За несколько лет обучения мальчик не только научился читать и писать, но и овладел музыкальной грамотой. Но всё молча. Старый, старый архидиакон отец Феофилит, помнивший ещё старуху Уварову, обучая его нотам, свои репетиции проводил в сопровождении маленькой переносной фисгармонии. Гапонька просто влюбился в инструмент, так подражавший голосу и даже дыханию человека: словно кто-то подпевает рядом на незнакомом тебе языке! И лучшей наградой считал для себя возможность почистить, протереть красивые инкрустированные узоры и плетёные немецкие буквицы, а потом и немного поиграть на нём. Он очень скоро научился подбирать на фисгармонии знакомые церковные мелодии. Пробовал и светские песни, но был наказан.
Когда ему исполнилось четырнадцать лет, его чистый, действительно ангельский голосок просел, загрубился, а затем и вовсе пропал. В запевалы хора вывели другого мальчика, а его перевели на подсобные работы большого благочинного хозяйства. Старый монах-учитель жалел Гапоньку, и поэтому игра на фисгармонии тайно продолжалась. Продолжалась до самой его смерти. После отпевания Феофилита, новоназначенный регент хора иеродиакон Никита про Гапоньку и знать не захотел, и инструмент спрятал куда подальше. Из-за сильного заикания к службе в храме его не привлекали. Так что парню остались дрова, мётлы, помои с кухни под строгим присмотром всех, кому было скучно, да лишь радость кратких вольных ночей на покосах. Осень и зима же были бесконечны.
В одну из светлых уже весенних ночей Гапонька пропал. Пропала и фисгармония. Искали ли его? Вряд ли. Иеродиакону влетело за халатность в отношении благочинного имущества, а старшему дворнику — за неумение читать мысли послушников. На том всё и успокоилось.

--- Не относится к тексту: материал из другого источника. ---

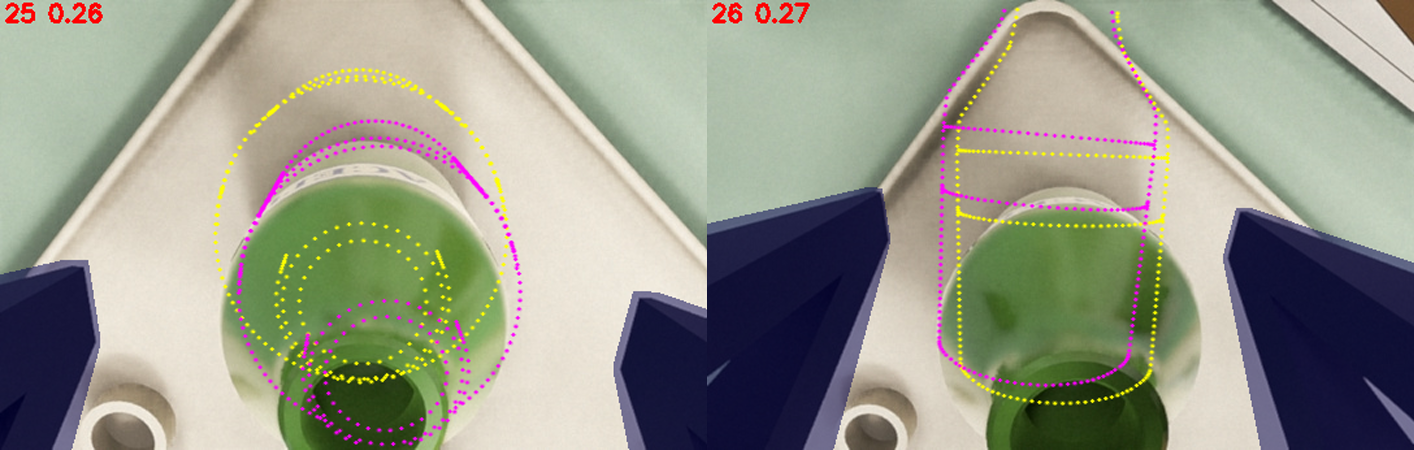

А через два года появился в поволжских деревнях бродячий музыкант. И видели, и знали, и полюбили его селяне вокруг Богородска, Кулебак, знали в Шумерли и в Сергачах, хотя в горда он никогда не заходил, видно был песпаспортный. Бывал он даже в Арзамасских и Саровских местах. Он входил в село всегда босой, неся за плечами большую пропылённую котомку. Местные ребятишки тут же окружали его. И так и сопровождали повсюду шумливой ватагой. А старшие оказывали музыканту приём от всего мира: в избу, в которой он останавливался только по своему выбору, несли со всех сторон молоко, выпечку, яйца и рыбу. Договорившись меж собой, так же всем миром высвобождали чей-нибудь амбар из больших, бабы чисто выметали его, снимали паутину, а мужики сколачивали лавки. Потом все разбегались для неотложных хозяйских забот: встречали стадо, доили, кормили и убирали. А вечером чисто и празднично одетые, семьями чинно сходились на концерт.
Бродячий музыкант заранее разбирал и, протерев, собирал свой инструмент. Долго и аккуратно устанавливал его. Садился на табурет боком к сбивающимся и рассаживающимся в амбаре крестьянам. Не глядя ни на кого, разминал пальцы, что-то мычал и начинал с «Верую»…
Зимами он куда-то исчезал. Может быть, уходил вниз по Волге к тёплой Астрахани, а может быть, переживал холода кого-нибудь из своих соучеников по детскому хору, широко раскиданных регентами по приходам и многочисленным монастырькам этой удивительно духовно активной местности. К его неожиданным появлениям и пропажам привыкли, ждали — не ждали, но встречали всегда душевно. Он всегда только сам выбирал место постоя, ел мало и без мяса, и, лишь когда что-нибудь из его одежды окончательно ветшало, принимал в дар портки или рубаху, но обязательно неновые. Проведя в одном месте два-три вечера музыки, опять уходил в неизвестно куда и на сколько, беря с собой только каравай хлеба.
Его любили и немного побаивались, как всех юродствующих. Старались подмечать: к чему его постой у того или иного хозяина — к добру или худу? И у кого он берёт одёжу, — прибавляется ли богатства и удачи? Хотелось верить. Эти домыслы вносили некоторый неуют в отношениях соседей: а не приманивают ли те чем-нибудь к себе «счастье». Но точно ничего сказать никто не мог. Постоялец ел, спал, молился. И всё как все. Укоряло приютивших его хозяев лишь длиннющее молитвенное правило музыканта — монашеская «пятисотица» и ночные кафизмы.